L’un des problèmes majeurs de la bande dessinée, de ses lecteurs comme de ses critiques, relève de l’absence de curiosité, de culture générale. Comme si le nez plongé dans les bulles ils n’avaient que faire de ce qui se passe ailleurs. Concrètement, ça se vérifie par une volonté constante de voir du génie là où ne traîne en réalité que banalité, de s’enorgueillir de « réinventer la roue ». C’est une nouvelle fois le cas avec American born chinese, traduction d’une autofiction américaine, précédée à l’export d’une ribambelle de louanges et d’éloges journalistiques. De facto, le chef-d’oeuvre est arrivé. Or curieusement, le lecteur habitué aux littératures européennes de l’exil et à celles étasuniennes des minorités n’y trouve rien à se mettre sous la dent. L’ouvrage n’est pas mauvais, loin de là, mais il ressasse platement les fondamentaux du genre sans rien apporter, ni dans la forme ni dans le fond. La mauvaise conscience du migrant, « cet être qui a tant de comptes à régler avec lui-même, qui se sent coupable envers sa famille, envers sa patrie », comme l’éclairait par exemple, il y a déjà fort longtemps, Emile Olivier, les références culturelles au pays d’origine, la structure narrative polyphonique, rien ne manque.

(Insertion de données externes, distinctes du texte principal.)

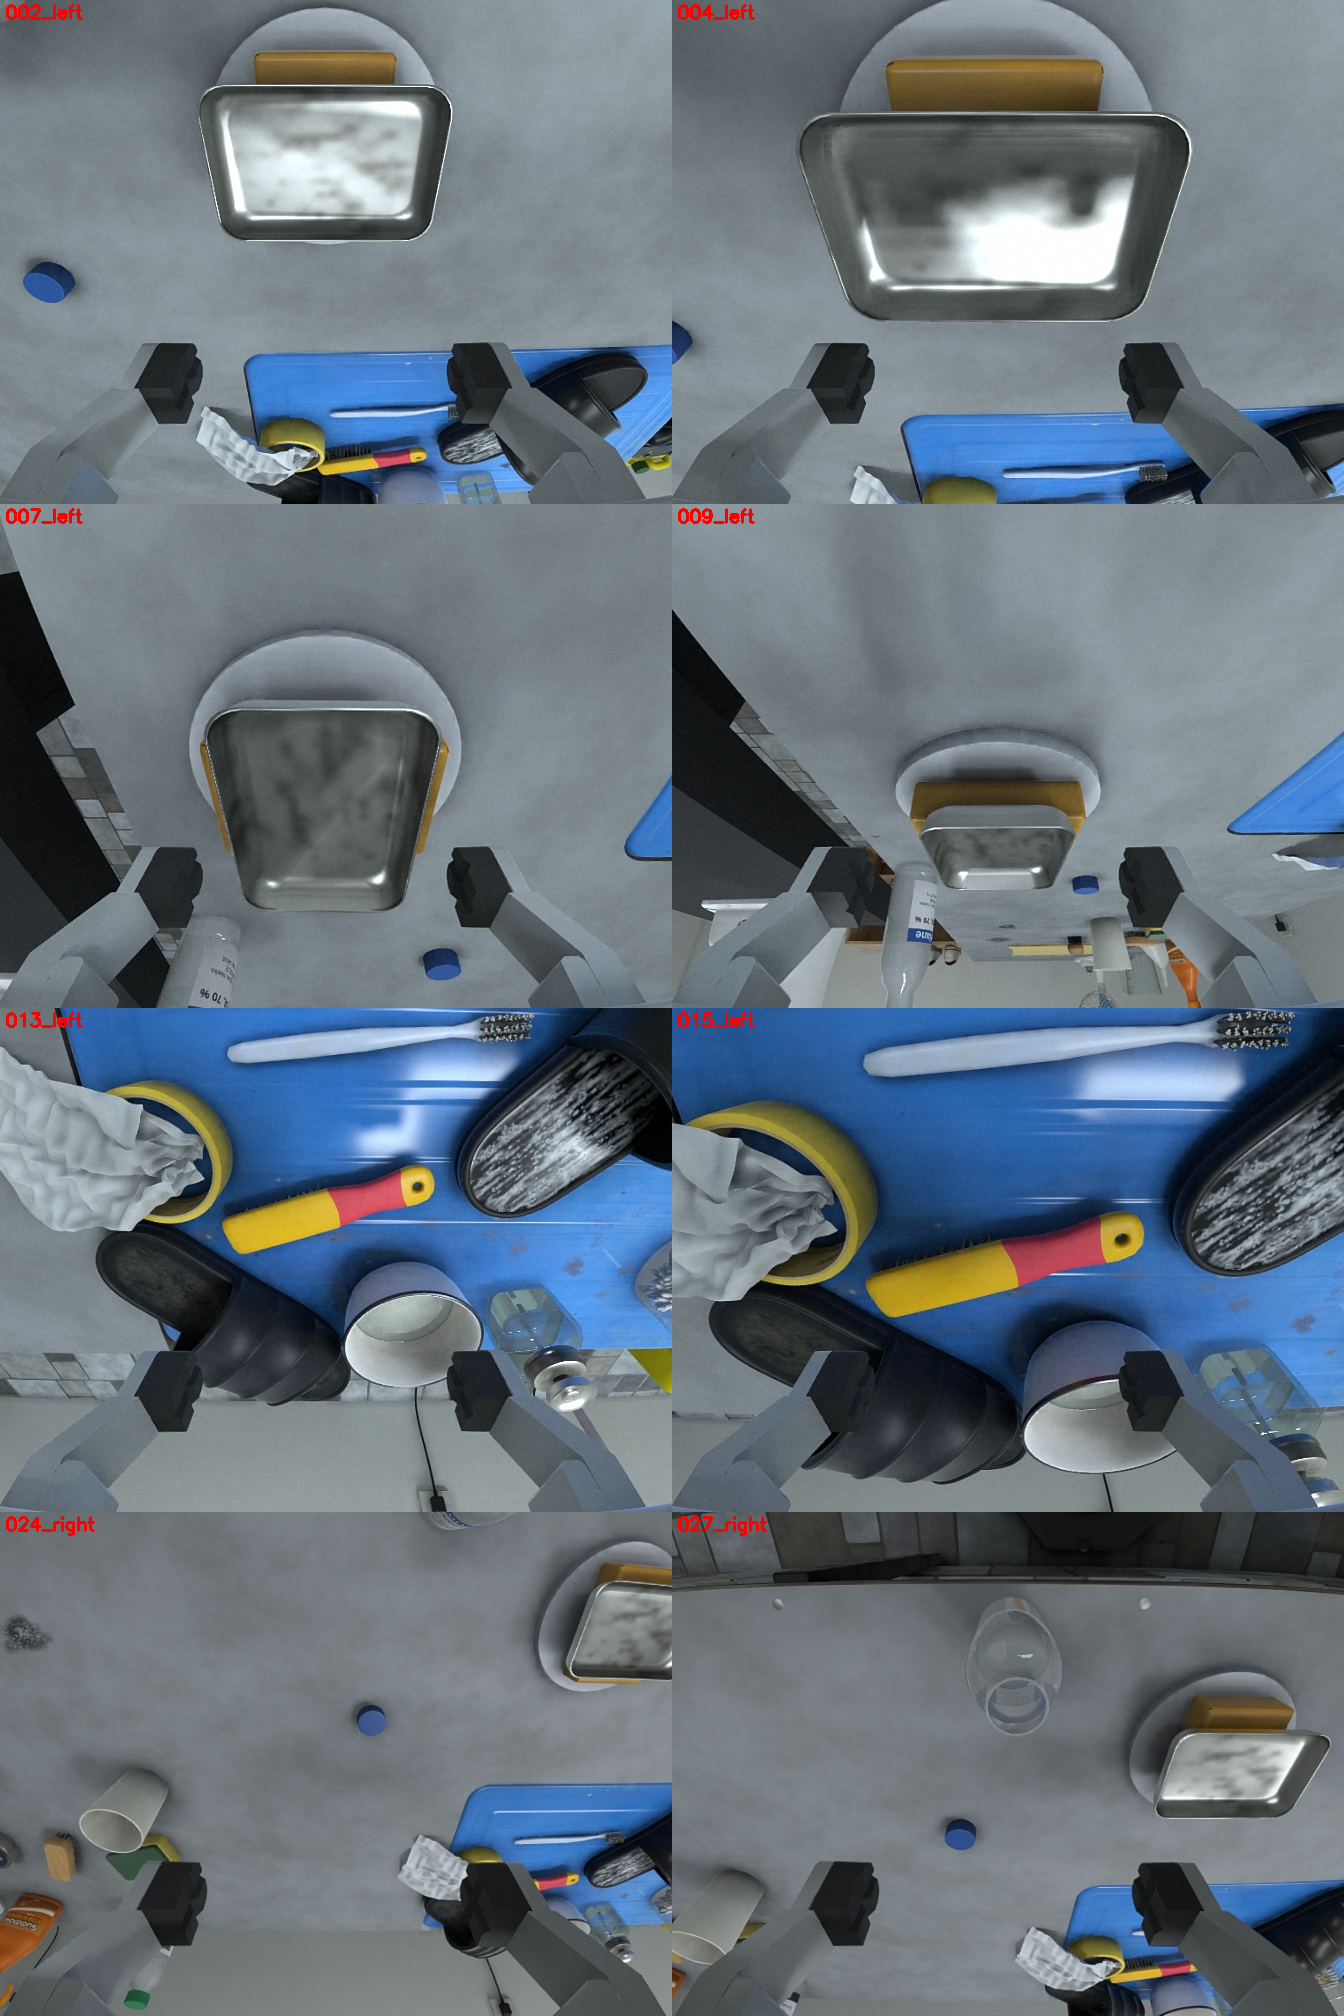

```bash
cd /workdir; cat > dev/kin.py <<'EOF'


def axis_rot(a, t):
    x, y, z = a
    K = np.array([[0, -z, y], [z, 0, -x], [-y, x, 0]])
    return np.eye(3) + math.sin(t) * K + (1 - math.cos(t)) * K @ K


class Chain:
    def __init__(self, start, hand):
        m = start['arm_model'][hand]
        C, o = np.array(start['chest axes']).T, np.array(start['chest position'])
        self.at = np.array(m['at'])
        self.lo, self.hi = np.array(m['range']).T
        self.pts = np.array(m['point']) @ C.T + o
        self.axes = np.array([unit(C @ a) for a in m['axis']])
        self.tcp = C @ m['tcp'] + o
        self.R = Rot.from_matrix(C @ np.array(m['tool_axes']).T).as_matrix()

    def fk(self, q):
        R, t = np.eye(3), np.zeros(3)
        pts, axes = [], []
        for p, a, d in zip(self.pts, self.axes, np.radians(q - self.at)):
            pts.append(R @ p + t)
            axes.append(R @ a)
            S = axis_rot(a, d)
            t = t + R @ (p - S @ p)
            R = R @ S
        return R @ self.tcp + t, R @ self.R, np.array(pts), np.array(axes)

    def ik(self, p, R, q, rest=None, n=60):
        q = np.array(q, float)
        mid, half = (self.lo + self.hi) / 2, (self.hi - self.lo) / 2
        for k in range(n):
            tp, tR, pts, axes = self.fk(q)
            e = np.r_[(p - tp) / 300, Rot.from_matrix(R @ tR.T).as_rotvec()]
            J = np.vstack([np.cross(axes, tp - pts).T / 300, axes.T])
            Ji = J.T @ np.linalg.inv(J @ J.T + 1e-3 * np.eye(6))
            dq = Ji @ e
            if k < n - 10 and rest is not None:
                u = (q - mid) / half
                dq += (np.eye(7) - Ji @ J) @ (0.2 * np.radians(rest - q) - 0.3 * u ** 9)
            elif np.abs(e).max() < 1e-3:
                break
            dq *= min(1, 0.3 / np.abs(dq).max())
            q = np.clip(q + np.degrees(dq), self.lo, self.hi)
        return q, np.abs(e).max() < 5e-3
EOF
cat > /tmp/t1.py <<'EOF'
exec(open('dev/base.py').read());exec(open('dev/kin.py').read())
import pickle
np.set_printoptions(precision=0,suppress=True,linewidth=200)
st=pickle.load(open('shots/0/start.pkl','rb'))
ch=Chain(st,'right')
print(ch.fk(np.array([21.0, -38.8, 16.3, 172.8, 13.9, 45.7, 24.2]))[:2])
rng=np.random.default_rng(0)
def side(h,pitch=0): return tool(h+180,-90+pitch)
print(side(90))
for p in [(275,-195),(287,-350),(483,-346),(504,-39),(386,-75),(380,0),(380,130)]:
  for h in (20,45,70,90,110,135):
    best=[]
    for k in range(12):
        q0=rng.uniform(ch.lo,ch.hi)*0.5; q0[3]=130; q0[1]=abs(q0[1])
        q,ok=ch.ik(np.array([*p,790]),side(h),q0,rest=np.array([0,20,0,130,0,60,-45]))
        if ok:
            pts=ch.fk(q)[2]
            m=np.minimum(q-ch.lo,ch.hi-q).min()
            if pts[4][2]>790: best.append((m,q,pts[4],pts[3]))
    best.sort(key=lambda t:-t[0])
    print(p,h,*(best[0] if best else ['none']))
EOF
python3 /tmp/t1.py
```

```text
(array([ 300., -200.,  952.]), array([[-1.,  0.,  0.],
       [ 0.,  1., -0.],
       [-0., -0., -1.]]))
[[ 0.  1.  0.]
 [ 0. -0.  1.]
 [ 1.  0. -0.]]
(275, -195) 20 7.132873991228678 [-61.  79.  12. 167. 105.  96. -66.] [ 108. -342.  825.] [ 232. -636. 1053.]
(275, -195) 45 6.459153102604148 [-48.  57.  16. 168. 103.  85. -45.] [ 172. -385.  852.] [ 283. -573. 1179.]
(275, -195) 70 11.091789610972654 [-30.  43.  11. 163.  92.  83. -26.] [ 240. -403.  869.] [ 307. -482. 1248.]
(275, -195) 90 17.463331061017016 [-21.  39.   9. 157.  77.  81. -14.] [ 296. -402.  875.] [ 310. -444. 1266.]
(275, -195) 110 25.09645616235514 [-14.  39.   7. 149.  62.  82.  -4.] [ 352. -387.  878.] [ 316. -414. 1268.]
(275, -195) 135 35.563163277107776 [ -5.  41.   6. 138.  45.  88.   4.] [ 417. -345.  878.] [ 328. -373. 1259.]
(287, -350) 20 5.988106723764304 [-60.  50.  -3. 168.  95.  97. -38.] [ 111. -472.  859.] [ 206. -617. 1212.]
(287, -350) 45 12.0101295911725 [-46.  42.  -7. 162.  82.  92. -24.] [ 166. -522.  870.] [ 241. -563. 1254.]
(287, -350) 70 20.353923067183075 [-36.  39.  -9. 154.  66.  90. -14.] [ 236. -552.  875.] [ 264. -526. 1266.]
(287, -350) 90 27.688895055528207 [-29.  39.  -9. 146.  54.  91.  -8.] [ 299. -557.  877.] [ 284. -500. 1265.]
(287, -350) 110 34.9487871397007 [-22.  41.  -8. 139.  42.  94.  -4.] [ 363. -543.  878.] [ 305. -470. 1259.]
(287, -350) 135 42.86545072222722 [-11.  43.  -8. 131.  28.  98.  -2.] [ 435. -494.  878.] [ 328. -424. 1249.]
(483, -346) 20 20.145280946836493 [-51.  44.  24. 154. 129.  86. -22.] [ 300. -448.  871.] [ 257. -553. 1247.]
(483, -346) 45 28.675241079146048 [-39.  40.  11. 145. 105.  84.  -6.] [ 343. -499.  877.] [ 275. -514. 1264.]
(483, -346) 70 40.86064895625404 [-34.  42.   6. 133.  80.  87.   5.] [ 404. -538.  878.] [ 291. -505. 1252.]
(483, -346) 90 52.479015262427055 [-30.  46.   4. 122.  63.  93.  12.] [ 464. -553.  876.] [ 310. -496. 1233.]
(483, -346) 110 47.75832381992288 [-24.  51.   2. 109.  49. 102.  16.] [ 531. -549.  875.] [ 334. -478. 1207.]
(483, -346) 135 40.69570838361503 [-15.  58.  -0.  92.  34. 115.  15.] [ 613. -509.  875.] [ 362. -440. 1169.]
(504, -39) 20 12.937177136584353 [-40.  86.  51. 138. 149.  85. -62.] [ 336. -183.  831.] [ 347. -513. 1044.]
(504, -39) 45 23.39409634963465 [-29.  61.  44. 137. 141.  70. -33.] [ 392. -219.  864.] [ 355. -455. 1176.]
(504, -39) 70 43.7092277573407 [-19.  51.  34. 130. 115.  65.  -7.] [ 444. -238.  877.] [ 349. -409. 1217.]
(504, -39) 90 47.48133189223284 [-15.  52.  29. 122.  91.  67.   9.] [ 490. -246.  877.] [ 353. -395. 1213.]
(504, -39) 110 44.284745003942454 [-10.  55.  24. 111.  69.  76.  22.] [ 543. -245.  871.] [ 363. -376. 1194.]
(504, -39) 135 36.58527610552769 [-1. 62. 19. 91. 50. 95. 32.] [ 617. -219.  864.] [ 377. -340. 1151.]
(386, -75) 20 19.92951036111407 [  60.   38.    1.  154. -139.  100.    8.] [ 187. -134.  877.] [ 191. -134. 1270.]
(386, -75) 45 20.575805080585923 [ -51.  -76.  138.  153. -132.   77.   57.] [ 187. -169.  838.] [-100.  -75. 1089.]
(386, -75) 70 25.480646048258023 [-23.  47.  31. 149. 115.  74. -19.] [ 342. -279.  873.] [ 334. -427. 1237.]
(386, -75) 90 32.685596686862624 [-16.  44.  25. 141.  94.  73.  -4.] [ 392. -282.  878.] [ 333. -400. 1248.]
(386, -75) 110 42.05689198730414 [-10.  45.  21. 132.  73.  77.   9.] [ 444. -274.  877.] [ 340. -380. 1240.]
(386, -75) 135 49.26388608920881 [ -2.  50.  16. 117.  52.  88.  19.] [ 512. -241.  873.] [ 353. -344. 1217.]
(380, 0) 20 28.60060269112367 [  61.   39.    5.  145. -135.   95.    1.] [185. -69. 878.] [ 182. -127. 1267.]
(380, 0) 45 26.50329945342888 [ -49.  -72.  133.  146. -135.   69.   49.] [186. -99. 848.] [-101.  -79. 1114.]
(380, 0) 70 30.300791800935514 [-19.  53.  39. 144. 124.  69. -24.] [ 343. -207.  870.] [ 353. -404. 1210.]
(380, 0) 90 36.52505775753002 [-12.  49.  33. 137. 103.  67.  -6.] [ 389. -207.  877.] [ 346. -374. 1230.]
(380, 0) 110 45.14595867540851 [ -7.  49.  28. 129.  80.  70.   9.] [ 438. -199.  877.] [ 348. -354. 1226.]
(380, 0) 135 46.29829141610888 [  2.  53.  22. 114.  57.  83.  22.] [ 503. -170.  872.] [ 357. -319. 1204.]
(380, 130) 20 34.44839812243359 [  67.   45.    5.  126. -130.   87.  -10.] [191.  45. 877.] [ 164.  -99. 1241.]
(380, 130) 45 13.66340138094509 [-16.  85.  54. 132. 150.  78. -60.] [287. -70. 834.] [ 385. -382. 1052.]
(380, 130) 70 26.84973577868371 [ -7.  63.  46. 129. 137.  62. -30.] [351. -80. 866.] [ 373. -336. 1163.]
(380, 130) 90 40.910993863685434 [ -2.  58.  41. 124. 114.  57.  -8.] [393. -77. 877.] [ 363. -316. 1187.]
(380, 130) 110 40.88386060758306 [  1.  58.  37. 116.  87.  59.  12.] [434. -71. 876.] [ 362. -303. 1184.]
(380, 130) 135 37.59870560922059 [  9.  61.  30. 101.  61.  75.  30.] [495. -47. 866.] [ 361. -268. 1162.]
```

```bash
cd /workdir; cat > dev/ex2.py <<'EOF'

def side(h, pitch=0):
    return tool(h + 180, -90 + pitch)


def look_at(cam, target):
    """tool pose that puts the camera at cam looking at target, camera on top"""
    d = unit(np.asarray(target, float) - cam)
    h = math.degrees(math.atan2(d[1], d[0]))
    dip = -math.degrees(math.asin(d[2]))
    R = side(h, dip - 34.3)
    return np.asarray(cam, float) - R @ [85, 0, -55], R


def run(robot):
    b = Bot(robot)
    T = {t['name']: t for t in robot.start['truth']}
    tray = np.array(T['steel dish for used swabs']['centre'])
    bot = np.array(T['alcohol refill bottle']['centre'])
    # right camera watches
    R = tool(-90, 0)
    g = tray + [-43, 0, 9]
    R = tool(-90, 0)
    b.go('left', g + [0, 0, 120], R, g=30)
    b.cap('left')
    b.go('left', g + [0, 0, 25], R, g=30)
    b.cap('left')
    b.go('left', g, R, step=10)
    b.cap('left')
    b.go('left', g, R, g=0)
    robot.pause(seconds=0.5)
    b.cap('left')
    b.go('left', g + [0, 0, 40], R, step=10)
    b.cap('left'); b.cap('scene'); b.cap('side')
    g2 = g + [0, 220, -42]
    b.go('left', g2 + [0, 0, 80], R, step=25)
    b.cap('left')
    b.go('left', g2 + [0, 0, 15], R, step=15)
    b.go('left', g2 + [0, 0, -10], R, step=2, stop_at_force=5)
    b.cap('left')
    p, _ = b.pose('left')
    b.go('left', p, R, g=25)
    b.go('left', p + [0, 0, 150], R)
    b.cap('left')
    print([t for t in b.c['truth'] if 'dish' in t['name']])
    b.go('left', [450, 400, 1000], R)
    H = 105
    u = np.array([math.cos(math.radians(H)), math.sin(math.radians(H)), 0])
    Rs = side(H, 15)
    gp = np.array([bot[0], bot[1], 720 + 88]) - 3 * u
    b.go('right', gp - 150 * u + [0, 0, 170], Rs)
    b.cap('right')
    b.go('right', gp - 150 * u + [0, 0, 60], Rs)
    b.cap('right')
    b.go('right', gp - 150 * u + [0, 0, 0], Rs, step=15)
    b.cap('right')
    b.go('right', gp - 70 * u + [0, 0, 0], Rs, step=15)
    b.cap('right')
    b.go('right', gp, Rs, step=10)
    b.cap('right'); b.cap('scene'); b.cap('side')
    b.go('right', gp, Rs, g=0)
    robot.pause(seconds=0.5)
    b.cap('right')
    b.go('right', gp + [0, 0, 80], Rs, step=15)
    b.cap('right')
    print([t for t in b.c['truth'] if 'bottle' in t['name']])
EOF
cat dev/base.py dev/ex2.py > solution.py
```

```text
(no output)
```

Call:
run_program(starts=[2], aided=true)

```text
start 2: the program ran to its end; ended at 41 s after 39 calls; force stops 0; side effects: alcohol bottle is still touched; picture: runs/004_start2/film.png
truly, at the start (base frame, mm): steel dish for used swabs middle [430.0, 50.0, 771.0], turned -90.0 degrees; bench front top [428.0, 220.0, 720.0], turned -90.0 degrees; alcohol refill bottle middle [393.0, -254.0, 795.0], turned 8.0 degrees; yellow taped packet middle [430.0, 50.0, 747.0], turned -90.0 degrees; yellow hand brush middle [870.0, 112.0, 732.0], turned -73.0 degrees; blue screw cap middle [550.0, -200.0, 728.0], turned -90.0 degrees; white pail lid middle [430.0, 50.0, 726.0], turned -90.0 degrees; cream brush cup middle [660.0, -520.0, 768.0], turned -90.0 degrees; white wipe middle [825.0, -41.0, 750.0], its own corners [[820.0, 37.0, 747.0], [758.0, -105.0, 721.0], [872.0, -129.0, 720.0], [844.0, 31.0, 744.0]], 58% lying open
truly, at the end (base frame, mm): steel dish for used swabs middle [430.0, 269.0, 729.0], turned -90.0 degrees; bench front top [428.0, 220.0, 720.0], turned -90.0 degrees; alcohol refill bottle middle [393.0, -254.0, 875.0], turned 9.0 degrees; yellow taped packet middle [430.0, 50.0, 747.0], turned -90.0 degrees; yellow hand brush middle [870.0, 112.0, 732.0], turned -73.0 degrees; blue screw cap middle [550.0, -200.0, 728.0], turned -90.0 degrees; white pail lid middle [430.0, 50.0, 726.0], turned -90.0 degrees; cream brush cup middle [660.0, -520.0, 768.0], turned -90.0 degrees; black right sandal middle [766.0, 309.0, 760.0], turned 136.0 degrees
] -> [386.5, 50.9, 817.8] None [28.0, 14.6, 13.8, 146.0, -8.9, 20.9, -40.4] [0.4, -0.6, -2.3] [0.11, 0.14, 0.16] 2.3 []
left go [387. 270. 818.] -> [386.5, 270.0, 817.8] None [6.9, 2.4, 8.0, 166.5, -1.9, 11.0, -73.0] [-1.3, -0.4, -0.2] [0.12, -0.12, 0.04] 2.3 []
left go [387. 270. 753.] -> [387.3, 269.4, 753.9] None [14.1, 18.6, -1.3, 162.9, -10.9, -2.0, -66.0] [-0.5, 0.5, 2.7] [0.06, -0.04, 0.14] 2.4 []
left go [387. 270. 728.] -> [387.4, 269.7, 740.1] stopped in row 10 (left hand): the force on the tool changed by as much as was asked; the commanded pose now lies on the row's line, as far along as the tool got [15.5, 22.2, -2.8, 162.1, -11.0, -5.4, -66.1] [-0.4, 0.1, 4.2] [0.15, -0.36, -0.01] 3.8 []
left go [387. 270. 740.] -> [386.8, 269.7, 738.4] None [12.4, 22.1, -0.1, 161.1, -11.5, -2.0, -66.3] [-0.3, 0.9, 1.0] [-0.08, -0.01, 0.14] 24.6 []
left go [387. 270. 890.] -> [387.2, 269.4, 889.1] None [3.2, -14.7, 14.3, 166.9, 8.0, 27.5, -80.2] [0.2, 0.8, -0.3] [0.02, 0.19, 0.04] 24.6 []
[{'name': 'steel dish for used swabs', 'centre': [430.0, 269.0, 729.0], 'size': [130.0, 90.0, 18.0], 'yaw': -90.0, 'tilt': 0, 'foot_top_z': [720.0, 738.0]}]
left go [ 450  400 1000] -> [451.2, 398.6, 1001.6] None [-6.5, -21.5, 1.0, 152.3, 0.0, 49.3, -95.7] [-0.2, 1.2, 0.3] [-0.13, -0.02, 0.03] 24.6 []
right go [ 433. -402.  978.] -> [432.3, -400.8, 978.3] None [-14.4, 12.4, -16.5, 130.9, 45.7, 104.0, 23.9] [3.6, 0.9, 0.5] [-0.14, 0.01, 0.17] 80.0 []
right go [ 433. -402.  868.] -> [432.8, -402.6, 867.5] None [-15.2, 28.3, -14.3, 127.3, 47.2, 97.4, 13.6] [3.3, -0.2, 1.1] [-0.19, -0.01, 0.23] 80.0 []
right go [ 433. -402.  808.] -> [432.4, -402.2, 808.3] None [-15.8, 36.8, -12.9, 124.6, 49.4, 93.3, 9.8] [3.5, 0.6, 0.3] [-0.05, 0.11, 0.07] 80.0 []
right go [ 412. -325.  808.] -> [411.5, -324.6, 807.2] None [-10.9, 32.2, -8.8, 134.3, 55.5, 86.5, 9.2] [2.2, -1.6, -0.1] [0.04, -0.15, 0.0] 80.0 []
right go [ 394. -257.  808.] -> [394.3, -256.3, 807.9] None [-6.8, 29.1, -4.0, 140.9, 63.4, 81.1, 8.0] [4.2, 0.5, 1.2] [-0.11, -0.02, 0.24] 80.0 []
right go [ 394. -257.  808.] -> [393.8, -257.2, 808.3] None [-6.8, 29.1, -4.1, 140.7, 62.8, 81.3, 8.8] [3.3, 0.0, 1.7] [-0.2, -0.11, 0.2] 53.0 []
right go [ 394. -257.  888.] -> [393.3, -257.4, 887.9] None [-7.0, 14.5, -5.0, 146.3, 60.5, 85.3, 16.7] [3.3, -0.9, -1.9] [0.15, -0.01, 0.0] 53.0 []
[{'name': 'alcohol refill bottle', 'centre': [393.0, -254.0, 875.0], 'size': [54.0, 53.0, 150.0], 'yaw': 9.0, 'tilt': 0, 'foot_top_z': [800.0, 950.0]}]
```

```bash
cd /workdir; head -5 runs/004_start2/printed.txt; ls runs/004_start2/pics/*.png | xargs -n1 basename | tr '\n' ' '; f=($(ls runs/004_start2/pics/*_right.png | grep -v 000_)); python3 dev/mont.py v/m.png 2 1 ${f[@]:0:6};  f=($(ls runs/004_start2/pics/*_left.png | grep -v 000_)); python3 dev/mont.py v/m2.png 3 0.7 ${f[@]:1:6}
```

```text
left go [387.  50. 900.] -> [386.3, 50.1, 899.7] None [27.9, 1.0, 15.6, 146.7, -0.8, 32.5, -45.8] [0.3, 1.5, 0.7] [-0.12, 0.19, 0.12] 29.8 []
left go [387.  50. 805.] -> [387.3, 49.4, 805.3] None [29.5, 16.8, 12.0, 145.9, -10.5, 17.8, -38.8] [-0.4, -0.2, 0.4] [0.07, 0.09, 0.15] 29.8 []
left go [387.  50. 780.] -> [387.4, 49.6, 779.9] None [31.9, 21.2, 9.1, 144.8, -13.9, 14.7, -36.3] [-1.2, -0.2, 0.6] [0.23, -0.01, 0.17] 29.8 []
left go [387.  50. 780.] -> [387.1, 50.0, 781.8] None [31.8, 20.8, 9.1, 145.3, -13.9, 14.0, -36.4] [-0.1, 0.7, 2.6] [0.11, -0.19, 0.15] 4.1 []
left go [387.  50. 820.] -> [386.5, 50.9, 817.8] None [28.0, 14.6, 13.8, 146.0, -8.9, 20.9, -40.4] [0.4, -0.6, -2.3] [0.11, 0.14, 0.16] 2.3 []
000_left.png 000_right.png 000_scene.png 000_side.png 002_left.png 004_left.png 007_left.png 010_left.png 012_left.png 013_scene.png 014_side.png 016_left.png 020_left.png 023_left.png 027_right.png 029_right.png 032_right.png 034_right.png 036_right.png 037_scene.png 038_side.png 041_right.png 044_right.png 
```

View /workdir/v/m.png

C’est donc l’histoire d’un enfant d’origine chinoise, un *ABC* comme le dénomme l’americana des minorités, grandissant dans les 90’s. A ceux qui ne le sauraient pas, voilà un challenge pas facile tous les jours, entre les clichés rebattus par les camarades de classe, le choc des cultures et le racisme du terroir. Mais voilà que le récit bifurque, que deux nouvelle voix apparaissent. Par delà la première, qui décrit l’arrivée du jeune chinois dans le système scolaire, la rencontre des premiers amis et du regard des autres, s’ajoute une seconde, mythologique, qui conte la légende du Roi des singes Sun Wukong (tiré du célébrissime roman chinois Le Voyage en Occident), puis une troisième, au ton cynique et semi caricatural, dépeignant le quotidien universitaire d’un blondinet populaire, soudainement embarrassé par la venue d’un cousin de Chine aux allures de publicité coloniale parodique. Trois voix, temporalités et lieux. Trois récits qui communiquent et se répondent par échos. Evidemment, l’ensemble converge en un tout cohérent lors de la conclusion, de la même manière que le petit héros finit par harmoniser les multiples facettes culturelles qui l’habitent. La chute est touchante, subtilement amenée comme les Américains et leur sens décomplexé de l’émotivité savent le faire. Sur ce terrain là, difficile d’être trop sévère, même si certains préféreront, sur le même sujet et pour le même public, la finesse des romans de jeunesse de Gisèle Pineau.
La grosse déception vient surtout de l’exploitation machinale d’une tournure littéraire, comme copiée par un bon élève qui n’en aurait pas compris le sens. Cette narration, souvent convoquée en situation d’exil, est le moyen pour l’artiste recourant au langage de négocier avec les différents idiomes qui l’habitent. De recomposer une langue métissé qui lui sera propre et, par ce geste, se recomposer lui-même (un challenge esthétique parfaitement réussi en bande dessinée par Marjane Satrapi). Or, chez Gene Luen Yang, aucun de ces enjeux n’entre en branle. Chacune des voix a bien sa propre incarnation, mais toutes partagent la même langue, celle de la BD formatée « US & indépendante ». Et si le récit est souvent drôle, parfaitement maîtrisée et sincère, ce témoignage honnête finit par pêcher. Sa forme nourrie d’aucune substance et ses choix de petit suiveur ne tiennent pas la route face à la puissante recréatrice – de langue et d’identité- des grands auteurs de l’exil.